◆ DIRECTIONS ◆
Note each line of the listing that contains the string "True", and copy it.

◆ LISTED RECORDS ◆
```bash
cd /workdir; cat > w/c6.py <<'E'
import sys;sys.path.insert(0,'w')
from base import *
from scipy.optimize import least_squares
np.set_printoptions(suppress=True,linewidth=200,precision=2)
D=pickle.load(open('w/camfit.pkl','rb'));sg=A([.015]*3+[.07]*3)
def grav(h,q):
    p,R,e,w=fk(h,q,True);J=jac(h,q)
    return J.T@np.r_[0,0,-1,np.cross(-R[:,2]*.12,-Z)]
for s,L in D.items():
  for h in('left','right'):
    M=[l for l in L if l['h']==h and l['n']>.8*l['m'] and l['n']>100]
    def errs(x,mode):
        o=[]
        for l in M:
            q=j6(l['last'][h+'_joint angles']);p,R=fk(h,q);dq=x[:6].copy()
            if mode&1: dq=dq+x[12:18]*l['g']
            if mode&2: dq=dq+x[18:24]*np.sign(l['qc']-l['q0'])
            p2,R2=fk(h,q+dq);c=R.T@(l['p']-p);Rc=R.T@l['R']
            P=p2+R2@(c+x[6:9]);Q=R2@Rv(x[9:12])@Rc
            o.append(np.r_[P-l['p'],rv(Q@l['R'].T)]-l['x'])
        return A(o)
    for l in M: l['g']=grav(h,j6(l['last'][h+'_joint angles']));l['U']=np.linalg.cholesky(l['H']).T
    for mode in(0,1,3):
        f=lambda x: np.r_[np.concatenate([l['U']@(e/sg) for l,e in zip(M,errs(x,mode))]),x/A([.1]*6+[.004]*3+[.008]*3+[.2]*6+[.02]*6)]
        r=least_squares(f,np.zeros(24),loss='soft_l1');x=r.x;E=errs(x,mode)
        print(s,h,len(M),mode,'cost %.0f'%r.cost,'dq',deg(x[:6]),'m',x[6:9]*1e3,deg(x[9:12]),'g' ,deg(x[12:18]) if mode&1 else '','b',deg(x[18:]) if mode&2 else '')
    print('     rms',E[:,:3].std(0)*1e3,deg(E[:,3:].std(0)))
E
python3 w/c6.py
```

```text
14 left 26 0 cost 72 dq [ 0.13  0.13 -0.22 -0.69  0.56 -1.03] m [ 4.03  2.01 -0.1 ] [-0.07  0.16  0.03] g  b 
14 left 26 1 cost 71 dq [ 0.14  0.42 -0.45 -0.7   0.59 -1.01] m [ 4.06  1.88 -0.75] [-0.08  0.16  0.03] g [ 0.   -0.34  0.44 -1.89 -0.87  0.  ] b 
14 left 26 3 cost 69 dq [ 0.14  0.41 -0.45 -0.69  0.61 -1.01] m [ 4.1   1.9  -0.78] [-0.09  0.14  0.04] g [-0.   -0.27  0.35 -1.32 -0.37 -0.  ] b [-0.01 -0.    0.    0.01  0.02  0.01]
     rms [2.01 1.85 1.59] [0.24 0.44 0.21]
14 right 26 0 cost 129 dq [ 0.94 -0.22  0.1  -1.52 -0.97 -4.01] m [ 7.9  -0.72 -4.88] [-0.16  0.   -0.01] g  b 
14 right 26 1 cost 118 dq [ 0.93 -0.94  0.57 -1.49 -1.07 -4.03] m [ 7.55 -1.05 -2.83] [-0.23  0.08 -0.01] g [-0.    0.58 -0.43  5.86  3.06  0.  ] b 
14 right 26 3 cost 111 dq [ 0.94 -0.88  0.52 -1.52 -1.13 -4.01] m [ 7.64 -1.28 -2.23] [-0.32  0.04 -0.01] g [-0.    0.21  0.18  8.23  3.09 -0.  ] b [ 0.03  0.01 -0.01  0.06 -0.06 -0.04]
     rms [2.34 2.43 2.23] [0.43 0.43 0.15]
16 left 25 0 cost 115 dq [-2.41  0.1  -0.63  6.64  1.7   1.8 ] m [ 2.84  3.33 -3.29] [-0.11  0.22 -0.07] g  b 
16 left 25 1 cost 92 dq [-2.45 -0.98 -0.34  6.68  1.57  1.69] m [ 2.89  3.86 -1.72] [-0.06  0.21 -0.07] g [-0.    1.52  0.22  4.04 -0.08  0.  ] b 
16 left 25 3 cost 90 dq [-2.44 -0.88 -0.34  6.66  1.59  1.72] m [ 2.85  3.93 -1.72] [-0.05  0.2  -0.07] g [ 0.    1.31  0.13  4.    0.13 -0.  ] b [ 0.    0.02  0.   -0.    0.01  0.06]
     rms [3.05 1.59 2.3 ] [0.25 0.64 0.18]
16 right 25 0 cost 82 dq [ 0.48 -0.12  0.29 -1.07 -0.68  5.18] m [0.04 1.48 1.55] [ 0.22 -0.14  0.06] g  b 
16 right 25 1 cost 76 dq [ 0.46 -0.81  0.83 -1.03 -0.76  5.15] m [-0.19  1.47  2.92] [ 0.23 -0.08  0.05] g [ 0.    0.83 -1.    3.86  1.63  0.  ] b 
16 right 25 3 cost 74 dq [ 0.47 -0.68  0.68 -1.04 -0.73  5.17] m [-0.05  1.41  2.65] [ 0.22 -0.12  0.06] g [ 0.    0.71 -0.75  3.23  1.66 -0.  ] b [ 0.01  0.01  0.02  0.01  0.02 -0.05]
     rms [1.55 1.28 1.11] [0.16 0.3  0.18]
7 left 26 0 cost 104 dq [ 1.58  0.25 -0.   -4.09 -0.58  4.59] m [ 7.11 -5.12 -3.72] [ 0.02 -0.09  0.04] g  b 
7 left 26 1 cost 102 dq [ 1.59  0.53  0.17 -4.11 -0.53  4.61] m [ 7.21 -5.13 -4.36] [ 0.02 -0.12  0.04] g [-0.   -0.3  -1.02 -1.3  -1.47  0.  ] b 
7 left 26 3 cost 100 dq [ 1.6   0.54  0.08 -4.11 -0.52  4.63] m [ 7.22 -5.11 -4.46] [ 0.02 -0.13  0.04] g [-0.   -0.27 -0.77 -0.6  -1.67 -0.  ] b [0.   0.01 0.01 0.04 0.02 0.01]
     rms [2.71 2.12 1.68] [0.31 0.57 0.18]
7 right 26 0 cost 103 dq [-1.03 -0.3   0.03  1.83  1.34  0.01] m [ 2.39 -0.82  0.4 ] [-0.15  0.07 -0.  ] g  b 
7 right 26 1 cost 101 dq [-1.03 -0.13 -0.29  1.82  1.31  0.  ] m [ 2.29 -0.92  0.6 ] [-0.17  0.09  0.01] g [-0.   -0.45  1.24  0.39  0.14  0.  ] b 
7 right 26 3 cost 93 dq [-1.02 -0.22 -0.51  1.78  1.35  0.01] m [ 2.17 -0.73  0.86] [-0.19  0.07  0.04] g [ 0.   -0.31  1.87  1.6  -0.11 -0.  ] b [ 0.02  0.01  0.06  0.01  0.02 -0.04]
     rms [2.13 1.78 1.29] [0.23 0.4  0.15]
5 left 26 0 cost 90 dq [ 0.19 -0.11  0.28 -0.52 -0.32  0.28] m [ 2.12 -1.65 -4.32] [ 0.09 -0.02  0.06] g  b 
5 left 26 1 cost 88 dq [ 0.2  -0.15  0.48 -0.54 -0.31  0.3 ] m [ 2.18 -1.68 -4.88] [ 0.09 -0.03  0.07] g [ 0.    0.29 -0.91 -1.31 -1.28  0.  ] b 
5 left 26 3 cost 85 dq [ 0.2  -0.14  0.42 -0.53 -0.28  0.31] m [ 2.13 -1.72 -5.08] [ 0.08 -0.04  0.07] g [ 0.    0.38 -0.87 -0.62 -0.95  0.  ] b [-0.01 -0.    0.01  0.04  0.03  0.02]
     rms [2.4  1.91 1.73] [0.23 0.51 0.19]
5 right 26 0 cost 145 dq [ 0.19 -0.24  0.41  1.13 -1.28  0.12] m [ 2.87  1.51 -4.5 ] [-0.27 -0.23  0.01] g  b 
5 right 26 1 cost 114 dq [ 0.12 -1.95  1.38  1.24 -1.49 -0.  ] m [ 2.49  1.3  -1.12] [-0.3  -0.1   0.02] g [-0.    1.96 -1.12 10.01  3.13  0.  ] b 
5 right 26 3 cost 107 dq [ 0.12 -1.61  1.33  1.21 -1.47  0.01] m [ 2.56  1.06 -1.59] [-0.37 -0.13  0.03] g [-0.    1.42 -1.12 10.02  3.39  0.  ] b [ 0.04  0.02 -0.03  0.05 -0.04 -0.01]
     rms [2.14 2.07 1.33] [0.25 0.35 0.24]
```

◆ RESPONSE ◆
np.set_printoptions(suppress=True,linewidth=200,precision=2)
    p,R,e,w=fk(h,q,True);J=jac(h,q)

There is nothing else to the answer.